Marina shifted in the hard grey folding chair. Her baby didn’t cry. Her baby was being good. She always was. The woman sitting in front of her, behind the grey painted metal desk, didn’t smile, though. “So,” the woman said, tapping her pen against a clipboard, “You want to work here.” She said the words slowly, and looked Marina and the baby up and down.

Marina smiled, so that maybe the woman would smile. The room was so stark, and so was the woman. The woman sat up straight, not slouching at all. Marina knew that was supposed to be a good thing, a healthy thing, but the woman sat as if there was metal-- cold, grey metal-- shooting through her veins. But Marina smiled. “Yes,” she said.

The woman ticked something off on the clipboard. She didn’t smile. “And you are how old?”

“I’m sixteen.” The woman eyed over Marina and her baby a second time.

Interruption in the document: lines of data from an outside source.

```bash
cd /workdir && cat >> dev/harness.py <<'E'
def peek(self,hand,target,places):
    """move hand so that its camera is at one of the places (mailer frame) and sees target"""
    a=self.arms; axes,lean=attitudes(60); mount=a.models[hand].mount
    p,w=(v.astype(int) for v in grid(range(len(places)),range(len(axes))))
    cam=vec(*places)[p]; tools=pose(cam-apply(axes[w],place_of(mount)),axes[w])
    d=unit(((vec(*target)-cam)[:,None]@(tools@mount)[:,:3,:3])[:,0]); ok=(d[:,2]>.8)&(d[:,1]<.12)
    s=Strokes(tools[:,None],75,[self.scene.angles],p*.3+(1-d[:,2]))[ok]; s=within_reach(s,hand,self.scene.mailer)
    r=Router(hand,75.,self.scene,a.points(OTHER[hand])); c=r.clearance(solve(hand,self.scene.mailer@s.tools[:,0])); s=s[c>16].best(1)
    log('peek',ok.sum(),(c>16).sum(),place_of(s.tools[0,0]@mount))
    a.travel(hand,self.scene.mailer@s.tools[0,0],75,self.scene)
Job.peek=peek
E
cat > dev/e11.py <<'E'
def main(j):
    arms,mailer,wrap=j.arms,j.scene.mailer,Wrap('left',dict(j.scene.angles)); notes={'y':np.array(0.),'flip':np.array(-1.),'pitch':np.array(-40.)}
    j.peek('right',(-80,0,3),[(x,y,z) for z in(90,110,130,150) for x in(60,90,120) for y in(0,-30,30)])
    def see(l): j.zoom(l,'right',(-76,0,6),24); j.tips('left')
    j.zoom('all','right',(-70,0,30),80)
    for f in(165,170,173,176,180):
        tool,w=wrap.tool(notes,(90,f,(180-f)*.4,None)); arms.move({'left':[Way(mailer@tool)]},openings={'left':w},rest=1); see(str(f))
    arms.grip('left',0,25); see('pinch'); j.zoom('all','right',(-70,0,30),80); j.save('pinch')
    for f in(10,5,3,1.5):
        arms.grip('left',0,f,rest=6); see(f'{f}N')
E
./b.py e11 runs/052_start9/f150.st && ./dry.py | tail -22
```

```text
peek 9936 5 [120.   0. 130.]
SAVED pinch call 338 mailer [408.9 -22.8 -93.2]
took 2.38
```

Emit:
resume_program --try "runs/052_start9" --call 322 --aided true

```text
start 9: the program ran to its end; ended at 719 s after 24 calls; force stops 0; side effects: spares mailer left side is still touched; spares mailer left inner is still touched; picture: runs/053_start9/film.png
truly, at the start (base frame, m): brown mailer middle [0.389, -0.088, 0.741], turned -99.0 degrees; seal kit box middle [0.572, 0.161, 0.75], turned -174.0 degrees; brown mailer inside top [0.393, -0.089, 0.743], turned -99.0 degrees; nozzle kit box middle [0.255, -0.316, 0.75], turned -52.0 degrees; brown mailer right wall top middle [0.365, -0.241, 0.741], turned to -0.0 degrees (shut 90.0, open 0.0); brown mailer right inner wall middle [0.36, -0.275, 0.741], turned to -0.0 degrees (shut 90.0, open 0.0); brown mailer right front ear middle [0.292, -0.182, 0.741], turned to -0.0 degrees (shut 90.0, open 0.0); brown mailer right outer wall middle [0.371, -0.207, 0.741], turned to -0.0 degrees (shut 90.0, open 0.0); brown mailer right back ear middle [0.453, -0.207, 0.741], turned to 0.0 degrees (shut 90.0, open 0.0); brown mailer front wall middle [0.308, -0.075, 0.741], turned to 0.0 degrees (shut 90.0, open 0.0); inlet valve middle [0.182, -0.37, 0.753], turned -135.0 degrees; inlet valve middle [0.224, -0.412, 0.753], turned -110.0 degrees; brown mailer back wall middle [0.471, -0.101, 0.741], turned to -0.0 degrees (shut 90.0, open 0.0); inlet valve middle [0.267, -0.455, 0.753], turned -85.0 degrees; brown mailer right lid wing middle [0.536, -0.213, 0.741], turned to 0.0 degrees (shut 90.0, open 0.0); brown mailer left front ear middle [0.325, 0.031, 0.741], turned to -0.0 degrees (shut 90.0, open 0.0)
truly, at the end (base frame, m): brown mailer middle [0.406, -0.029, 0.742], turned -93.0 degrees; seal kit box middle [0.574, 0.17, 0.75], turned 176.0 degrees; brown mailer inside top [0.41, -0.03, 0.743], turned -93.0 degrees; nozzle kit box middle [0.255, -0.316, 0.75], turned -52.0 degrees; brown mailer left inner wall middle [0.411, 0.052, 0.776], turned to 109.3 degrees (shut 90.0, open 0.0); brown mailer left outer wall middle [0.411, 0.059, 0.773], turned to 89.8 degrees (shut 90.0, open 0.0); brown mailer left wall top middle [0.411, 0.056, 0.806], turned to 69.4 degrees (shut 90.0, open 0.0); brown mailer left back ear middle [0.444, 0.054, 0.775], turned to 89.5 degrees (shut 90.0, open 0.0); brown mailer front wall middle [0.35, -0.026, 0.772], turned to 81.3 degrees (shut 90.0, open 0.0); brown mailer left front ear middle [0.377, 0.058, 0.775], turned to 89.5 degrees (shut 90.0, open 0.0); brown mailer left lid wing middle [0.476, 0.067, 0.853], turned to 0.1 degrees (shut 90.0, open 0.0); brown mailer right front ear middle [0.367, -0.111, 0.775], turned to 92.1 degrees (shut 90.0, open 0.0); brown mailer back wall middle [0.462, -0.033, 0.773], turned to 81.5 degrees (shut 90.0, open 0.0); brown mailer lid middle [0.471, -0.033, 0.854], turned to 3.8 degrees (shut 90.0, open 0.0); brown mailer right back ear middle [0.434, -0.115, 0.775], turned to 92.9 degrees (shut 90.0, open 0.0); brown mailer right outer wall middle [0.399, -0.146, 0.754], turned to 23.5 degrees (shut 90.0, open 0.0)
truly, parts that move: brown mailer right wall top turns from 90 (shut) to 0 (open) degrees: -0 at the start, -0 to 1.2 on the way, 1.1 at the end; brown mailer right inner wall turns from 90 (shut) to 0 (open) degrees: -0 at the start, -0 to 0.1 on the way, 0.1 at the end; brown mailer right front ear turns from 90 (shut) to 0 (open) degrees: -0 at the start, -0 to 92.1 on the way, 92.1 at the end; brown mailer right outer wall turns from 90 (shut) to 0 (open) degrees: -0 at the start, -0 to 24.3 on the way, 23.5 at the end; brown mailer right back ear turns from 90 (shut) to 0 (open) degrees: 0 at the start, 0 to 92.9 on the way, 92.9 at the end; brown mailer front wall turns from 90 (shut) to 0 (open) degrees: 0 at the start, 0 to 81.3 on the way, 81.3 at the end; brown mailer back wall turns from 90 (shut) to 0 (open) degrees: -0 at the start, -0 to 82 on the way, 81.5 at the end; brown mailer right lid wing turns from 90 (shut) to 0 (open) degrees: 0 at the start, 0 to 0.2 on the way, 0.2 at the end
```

“Sixteen,” she said, “sixteen.” She raised her eyebrows and her mouth fell into a thin, disapproving line. “We don’t usually hire under-eighteens.”

Marina kept her smile as steady as she could. “Sometimes it feels like I’ve lived a lot longer than just sixteen years,” she offered. She shifted in her seat. It was hard and uncomfortable, but her baby didn’t seem to mind. Her baby was so good.

The woman didn’t care. “But, you haven’t,” she said, still tapping with her pen.

Marina didn’t know what to say. The room was so dark and fluorescent. So metal and grey. It was too big and too concealed. The only pictures anywhere were faced away from Marina. As far as she could tell, maybe they weren't even pictures at all. Just frames. It was nothing like home. Her apartment, the one she shared with her parents and brothers and sisters and grandmother, was tiny but perfect. It was warm and colorful, and there was always laughing. There were never, ever any pens tapping on clipboards.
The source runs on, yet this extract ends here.